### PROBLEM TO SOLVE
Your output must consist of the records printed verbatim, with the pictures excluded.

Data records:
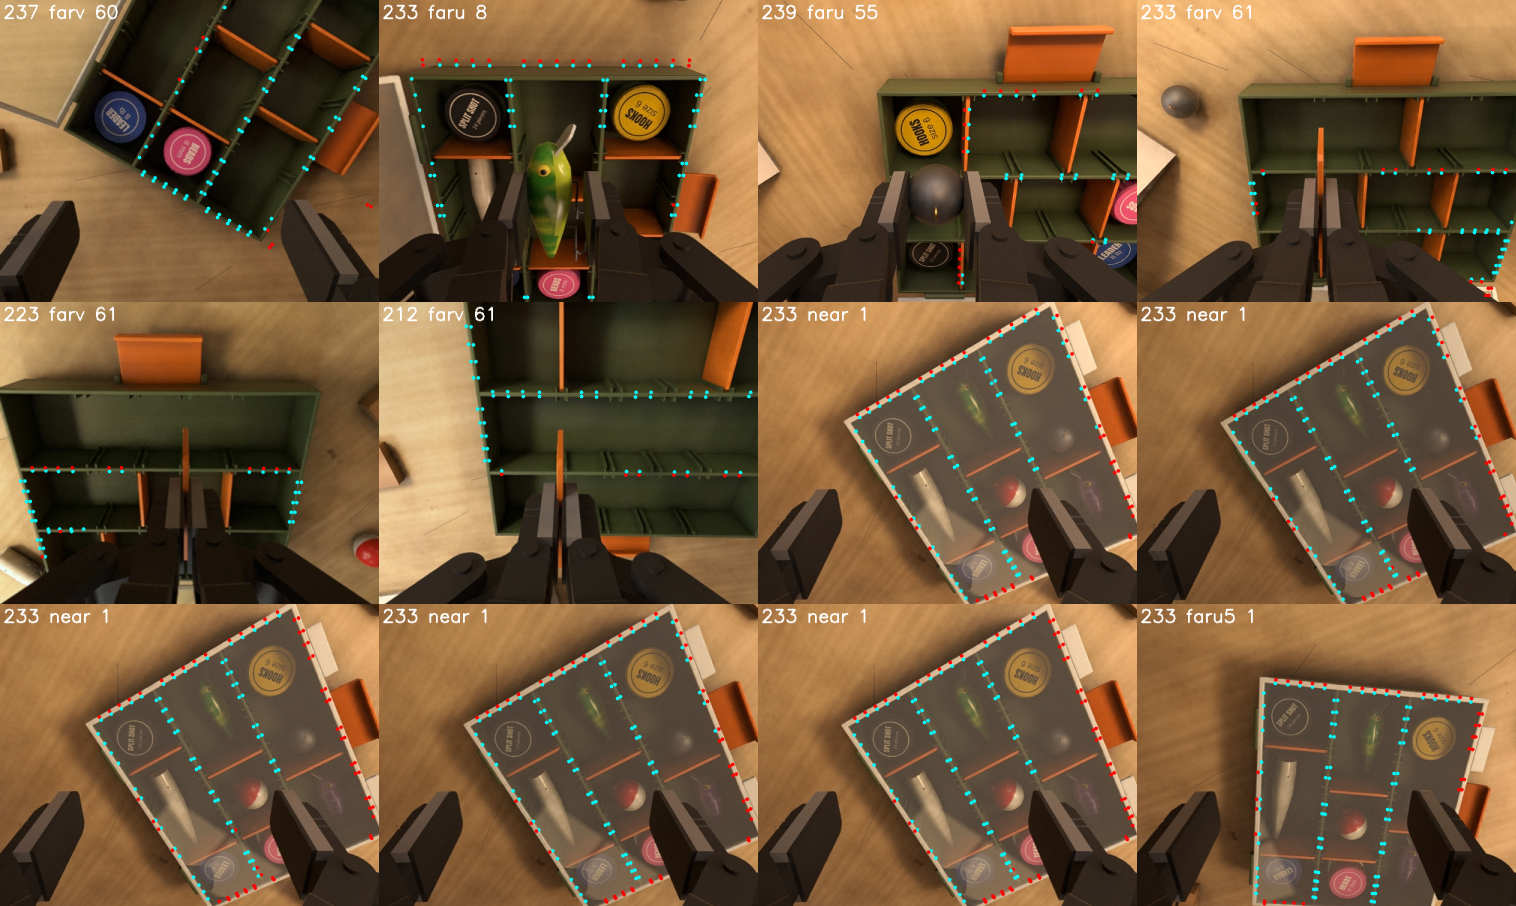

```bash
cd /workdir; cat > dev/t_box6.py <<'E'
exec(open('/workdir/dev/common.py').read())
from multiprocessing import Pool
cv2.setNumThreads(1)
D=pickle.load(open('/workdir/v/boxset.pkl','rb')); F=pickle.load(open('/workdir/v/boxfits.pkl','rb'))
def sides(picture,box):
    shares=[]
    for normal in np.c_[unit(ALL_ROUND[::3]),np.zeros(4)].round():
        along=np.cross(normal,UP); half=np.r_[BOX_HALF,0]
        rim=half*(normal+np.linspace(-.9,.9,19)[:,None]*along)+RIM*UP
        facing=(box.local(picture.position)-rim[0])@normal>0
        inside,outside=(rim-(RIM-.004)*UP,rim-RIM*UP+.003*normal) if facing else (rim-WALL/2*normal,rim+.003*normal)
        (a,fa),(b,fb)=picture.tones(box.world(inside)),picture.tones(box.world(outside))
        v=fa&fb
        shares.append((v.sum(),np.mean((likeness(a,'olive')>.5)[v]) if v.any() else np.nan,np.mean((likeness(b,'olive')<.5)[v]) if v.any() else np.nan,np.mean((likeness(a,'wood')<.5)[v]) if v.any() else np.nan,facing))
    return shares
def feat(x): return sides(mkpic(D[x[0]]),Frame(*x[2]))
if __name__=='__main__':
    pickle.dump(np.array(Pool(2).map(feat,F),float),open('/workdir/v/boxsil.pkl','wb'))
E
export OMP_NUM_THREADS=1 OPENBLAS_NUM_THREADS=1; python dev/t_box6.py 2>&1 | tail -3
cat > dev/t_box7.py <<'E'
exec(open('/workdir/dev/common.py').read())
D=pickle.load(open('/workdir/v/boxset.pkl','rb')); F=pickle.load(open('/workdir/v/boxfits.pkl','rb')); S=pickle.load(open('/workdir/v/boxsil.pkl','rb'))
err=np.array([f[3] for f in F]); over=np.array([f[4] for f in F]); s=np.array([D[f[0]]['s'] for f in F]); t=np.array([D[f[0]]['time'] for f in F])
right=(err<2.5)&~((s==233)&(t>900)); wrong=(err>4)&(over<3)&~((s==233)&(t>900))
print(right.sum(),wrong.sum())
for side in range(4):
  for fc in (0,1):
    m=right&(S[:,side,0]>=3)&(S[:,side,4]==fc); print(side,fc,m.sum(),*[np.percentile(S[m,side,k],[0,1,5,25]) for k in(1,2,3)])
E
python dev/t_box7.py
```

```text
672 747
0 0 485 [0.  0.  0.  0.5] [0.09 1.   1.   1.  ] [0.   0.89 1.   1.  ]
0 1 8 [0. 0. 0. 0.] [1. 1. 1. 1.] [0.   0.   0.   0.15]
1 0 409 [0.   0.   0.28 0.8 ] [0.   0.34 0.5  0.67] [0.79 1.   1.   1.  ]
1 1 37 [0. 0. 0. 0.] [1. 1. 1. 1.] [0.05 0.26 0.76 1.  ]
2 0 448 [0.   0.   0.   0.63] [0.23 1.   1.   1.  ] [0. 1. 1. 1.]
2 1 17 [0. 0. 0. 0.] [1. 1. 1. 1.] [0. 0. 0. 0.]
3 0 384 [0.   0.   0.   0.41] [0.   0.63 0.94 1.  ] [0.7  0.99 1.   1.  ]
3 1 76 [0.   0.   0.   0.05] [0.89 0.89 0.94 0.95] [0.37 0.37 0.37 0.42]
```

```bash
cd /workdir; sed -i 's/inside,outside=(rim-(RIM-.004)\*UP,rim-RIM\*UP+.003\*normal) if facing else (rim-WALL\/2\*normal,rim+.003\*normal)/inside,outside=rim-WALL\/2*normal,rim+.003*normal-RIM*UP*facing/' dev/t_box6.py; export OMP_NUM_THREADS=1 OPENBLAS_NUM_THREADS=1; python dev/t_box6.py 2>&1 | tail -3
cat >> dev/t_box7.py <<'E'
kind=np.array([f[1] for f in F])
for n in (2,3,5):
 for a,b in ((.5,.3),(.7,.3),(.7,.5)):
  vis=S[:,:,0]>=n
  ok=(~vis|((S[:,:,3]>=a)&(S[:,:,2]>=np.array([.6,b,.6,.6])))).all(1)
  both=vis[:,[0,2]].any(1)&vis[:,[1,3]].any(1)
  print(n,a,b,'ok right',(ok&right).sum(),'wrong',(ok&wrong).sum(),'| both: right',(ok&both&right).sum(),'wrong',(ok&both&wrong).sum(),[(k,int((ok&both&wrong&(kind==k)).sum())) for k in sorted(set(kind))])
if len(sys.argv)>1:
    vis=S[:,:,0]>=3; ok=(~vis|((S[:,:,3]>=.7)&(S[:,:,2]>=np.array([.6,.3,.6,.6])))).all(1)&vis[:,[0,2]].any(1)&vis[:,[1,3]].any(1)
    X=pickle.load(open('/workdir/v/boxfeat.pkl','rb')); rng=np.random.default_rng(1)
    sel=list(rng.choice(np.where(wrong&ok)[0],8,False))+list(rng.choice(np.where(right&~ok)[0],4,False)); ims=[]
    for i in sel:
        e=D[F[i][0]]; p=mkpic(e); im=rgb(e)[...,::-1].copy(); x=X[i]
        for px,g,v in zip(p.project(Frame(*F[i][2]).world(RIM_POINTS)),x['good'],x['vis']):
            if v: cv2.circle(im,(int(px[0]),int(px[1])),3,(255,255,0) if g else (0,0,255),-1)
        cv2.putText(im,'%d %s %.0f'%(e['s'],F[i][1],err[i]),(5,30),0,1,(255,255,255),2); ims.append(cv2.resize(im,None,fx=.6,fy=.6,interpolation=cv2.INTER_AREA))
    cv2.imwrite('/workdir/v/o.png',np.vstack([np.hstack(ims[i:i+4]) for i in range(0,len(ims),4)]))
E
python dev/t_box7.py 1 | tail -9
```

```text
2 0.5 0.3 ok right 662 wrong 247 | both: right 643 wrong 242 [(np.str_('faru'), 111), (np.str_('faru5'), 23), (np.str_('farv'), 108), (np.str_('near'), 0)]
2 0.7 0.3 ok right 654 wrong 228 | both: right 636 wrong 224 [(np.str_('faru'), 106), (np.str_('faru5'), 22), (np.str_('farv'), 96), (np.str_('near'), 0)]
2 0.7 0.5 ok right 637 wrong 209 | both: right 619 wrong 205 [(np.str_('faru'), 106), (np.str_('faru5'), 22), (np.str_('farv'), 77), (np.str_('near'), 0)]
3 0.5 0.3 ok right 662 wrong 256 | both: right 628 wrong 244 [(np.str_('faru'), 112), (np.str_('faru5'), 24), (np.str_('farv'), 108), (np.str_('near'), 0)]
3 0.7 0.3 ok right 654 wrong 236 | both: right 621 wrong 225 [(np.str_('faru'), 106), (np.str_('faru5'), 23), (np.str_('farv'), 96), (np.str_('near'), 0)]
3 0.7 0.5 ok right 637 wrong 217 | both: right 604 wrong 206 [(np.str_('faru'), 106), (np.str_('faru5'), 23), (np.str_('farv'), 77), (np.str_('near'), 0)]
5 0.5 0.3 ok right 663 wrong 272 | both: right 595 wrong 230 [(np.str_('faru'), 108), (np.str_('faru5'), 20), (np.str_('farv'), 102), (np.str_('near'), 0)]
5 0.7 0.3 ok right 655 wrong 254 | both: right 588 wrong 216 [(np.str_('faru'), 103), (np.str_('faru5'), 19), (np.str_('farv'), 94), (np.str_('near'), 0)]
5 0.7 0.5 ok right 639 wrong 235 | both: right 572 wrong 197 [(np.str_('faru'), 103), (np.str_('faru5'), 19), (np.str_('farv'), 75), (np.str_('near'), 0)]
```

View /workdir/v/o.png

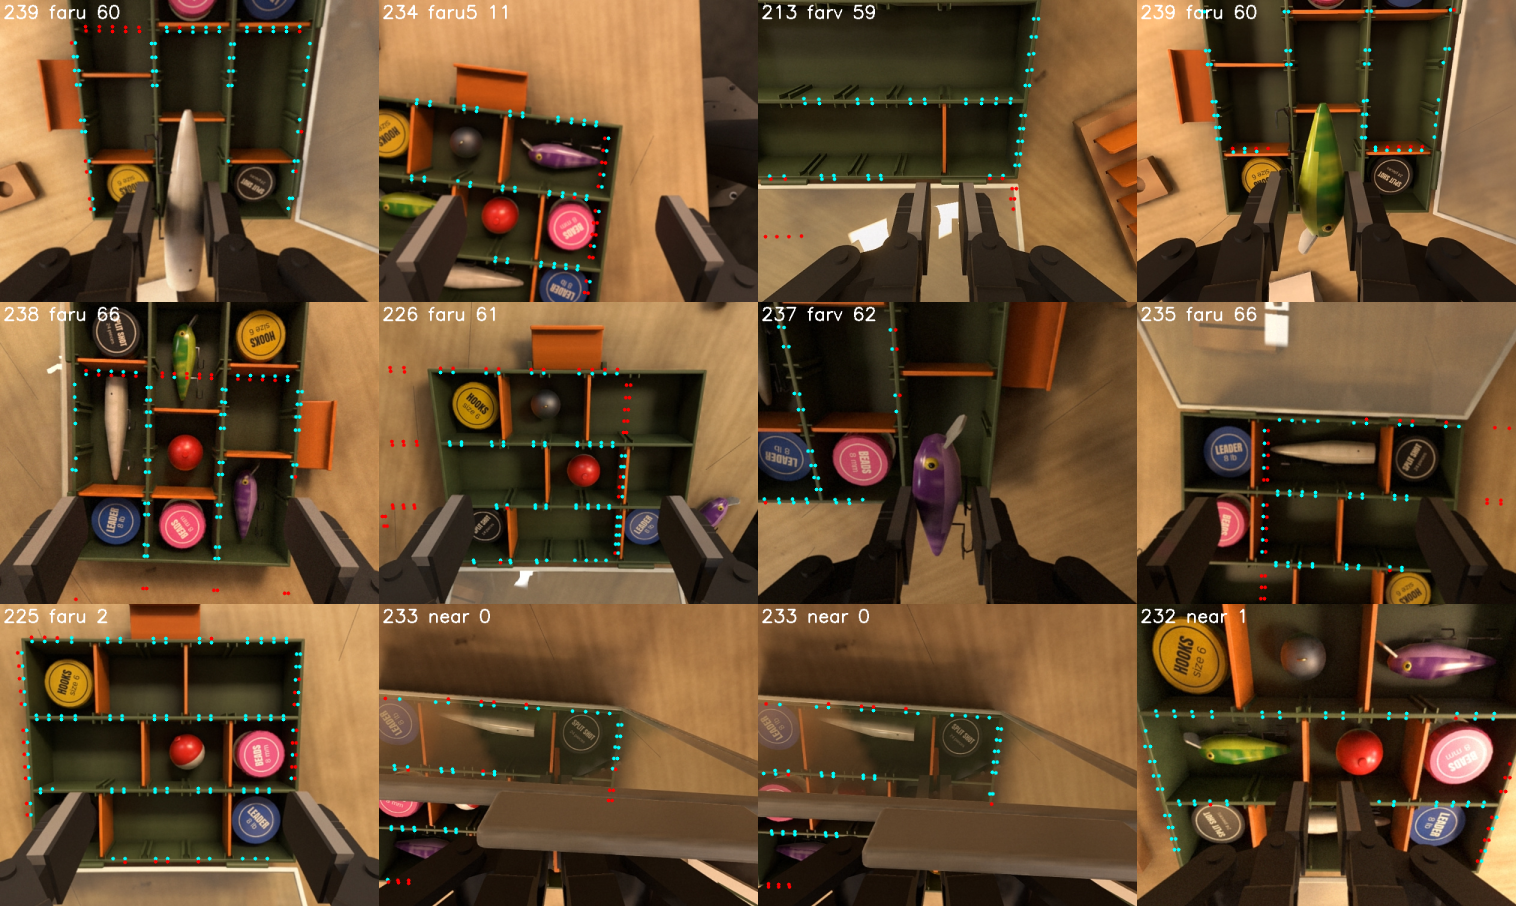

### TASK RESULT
```bash
cd /workdir; cat > dev/t_box6.py <<'E'
exec(open('/workdir/dev/common.py').read())
from multiprocessing import Pool
cv2.setNumThreads(1)
D=pickle.load(open('/workdir/v/boxset.pkl','rb')); F=pickle.load(open('/workdir/v/boxfits.pkl','rb'))
def sides(picture,box):
    shares=[]
    for normal in np.c_[unit(ALL_ROUND[::3]),np.zeros(4)].round():
        along=np.cross(normal,UP); half=np.r_[BOX_HALF,0]
        rim=half*(normal+np.linspace(-.9,.9,19)[:,None]*along)+RIM*UP
        facing=(box.local(picture.position)-rim[0])@normal>0
        inside,outside=(rim-(RIM-.004)*UP,rim-RIM*UP+.003*normal) if facing else (rim-WALL/2*normal,rim+.003*normal)
        (a,fa),(b,fb)=picture.tones(box.world(inside)),picture.tones(box.world(outside))
        v=fa&fb
        shares.append((v.sum(),np.mean((likeness(a,'olive')>.5)[v]) if v.any() else np.nan,np.mean((likeness(b,'olive')<.5)[v]) if v.any() else np.nan,np.mean((likeness(a,'wood')<.5)[v]) if v.any() else np.nan,facing))
    return shares
def feat(x): return sides(mkpic(D[x[0]]),Frame(*x[2]))
if __name__=='__main__':
    pickle.dump(np.array(Pool(2).map(feat,F),float),open('/workdir/v/boxsil.pkl','wb'))
E
export OMP_NUM_THREADS=1 OPENBLAS_NUM_THREADS=1; python dev/t_box6.py 2>&1 | tail -3
cat > dev/t_box7.py <<'E'
exec(open('/workdir/dev/common.py').read())
D=pickle.load(open('/workdir/v/boxset.pkl','rb')); F=pickle.load(open('/workdir/v/boxfits.pkl','rb')); S=pickle.load(open('/workdir/v/boxsil.pkl','rb'))
err=np.array([f[3] for f in F]); over=np.array([f[4] for f in F]); s=np.array([D[f[0]]['s'] for f in F]); t=np.array([D[f[0]]['time'] for f in F])
right=(err<2.5)&~((s==233)&(t>900)); wrong=(err>4)&(over<3)&~((s==233)&(t>900))
print(right.sum(),wrong.sum())
for side in range(4):
  for fc in (0,1):
    m=right&(S[:,side,0]>=3)&(S[:,side,4]==fc); print(side,fc,m.sum(),*[np.percentile(S[m,side,k],[0,1,5,25]) for k in(1,2,3)])
E
python dev/t_box7.py
```

```text
672 747
0 0 485 [0.  0.  0.  0.5] [0.09 1.   1.   1.  ] [0.   0.89 1.   1.  ]
0 1 8 [0. 0. 0. 0.] [1. 1. 1. 1.] [0.   0.   0.   0.15]
1 0 409 [0.   0.   0.28 0.8 ] [0.   0.34 0.5  0.67] [0.79 1.   1.   1.  ]
1 1 37 [0. 0. 0. 0.] [1. 1. 1. 1.] [0.05 0.26 0.76 1.  ]
2 0 448 [0.   0.   0.   0.63] [0.23 1.   1.   1.  ] [0. 1. 1. 1.]
2 1 17 [0. 0. 0. 0.] [1. 1. 1. 1.] [0. 0. 0. 0.]
3 0 384 [0.   0.   0.   0.41] [0.   0.63 0.94 1.  ] [0.7  0.99 1.   1.  ]
3 1 76 [0.   0.   0.   0.05] [0.89 0.89 0.94 0.95] [0.37 0.37 0.37 0.42]
```

```bash
cd /workdir; sed -i 's/inside,outside=(rim-(RIM-.004)\*UP,rim-RIM\*UP+.003\*normal) if facing else (rim-WALL\/2\*normal,rim+.003\*normal)/inside,outside=rim-WALL\/2*normal,rim+.003*normal-RIM*UP*facing/' dev/t_box6.py; export OMP_NUM_THREADS=1 OPENBLAS_NUM_THREADS=1; python dev/t_box6.py 2>&1 | tail -3
cat >> dev/t_box7.py <<'E'
kind=np.array([f[1] for f in F])
for n in (2,3,5):
 for a,b in ((.5,.3),(.7,.3),(.7,.5)):
  vis=S[:,:,0]>=n
  ok=(~vis|((S[:,:,3]>=a)&(S[:,:,2]>=np.array([.6,b,.6,.6])))).all(1)
  both=vis[:,[0,2]].any(1)&vis[:,[1,3]].any(1)
  print(n,a,b,'ok right',(ok&right).sum(),'wrong',(ok&wrong).sum(),'| both: right',(ok&both&right).sum(),'wrong',(ok&both&wrong).sum(),[(k,int((ok&both&wrong&(kind==k)).sum())) for k in sorted(set(kind))])
if len(sys.argv)>1:
    vis=S[:,:,0]>=3; ok=(~vis|((S[:,:,3]>=.7)&(S[:,:,2]>=np.array([.6,.3,.6,.6])))).all(1)&vis[:,[0,2]].any(1)&vis[:,[1,3]].any(1)
    X=pickle.load(open('/workdir/v/boxfeat.pkl','rb')); rng=np.random.default_rng(1)
    sel=list(rng.choice(np.where(wrong&ok)[0],8,False))+list(rng.choice(np.where(right&~ok)[0],4,False)); ims=[]
    for i in sel:
        e=D[F[i][0]]; p=mkpic(e); im=rgb(e)[...,::-1].copy(); x=X[i]
        for px,g,v in zip(p.project(Frame(*F[i][2]).world(RIM_POINTS)),x['good'],x['vis']):
            if v: cv2.circle(im,(int(px[0]),int(px[1])),3,(255,255,0) if g else (0,0,255),-1)
        cv2.putText(im,'%d %s %.0f'%(e['s'],F[i][1],err[i]),(5,30),0,1,(255,255,255),2); ims.append(cv2.resize(im,None,fx=.6,fy=.6,interpolation=cv2.INTER_AREA))
    cv2.imwrite('/workdir/v/o.png',np.vstack([np.hstack(ims[i:i+4]) for i in range(0,len(ims),4)]))
E
python dev/t_box7.py 1 | tail -9
```

```text
2 0.5 0.3 ok right 662 wrong 247 | both: right 643 wrong 242 [(np.str_('faru'), 111), (np.str_('faru5'), 23), (np.str_('farv'), 108), (np.str_('near'), 0)]
2 0.7 0.3 ok right 654 wrong 228 | both: right 636 wrong 224 [(np.str_('faru'), 106), (np.str_('faru5'), 22), (np.str_('farv'), 96), (np.str_('near'), 0)]
2 0.7 0.5 ok right 637 wrong 209 | both: right 619 wrong 205 [(np.str_('faru'), 106), (np.str_('faru5'), 22), (np.str_('farv'), 77), (np.str_('near'), 0)]
3 0.5 0.3 ok right 662 wrong 256 | both: right 628 wrong 244 [(np.str_('faru'), 112), (np.str_('faru5'), 24), (np.str_('farv'), 108), (np.str_('near'), 0)]
3 0.7 0.3 ok right 654 wrong 236 | both: right 621 wrong 225 [(np.str_('faru'), 106), (np.str_('faru5'), 23), (np.str_('farv'), 96), (np.str_('near'), 0)]
3 0.7 0.5 ok right 637 wrong 217 | both: right 604 wrong 206 [(np.str_('faru'), 106), (np.str_('faru5'), 23), (np.str_('farv'), 77), (np.str_('near'), 0)]
5 0.5 0.3 ok right 663 wrong 272 | both: right 595 wrong 230 [(np.str_('faru'), 108), (np.str_('faru5'), 20), (np.str_('farv'), 102), (np.str_('near'), 0)]
5 0.7 0.3 ok right 655 wrong 254 | both: right 588 wrong 216 [(np.str_('faru'), 103), (np.str_('faru5'), 19), (np.str_('farv'), 94), (np.str_('near'), 0)]
5 0.7 0.5 ok right 639 wrong 235 | both: right 572 wrong 197 [(np.str_('faru'), 103), (np.str_('faru5'), 19), (np.str_('farv'), 75), (np.str_('near'), 0)]
```

View /workdir/v/o.png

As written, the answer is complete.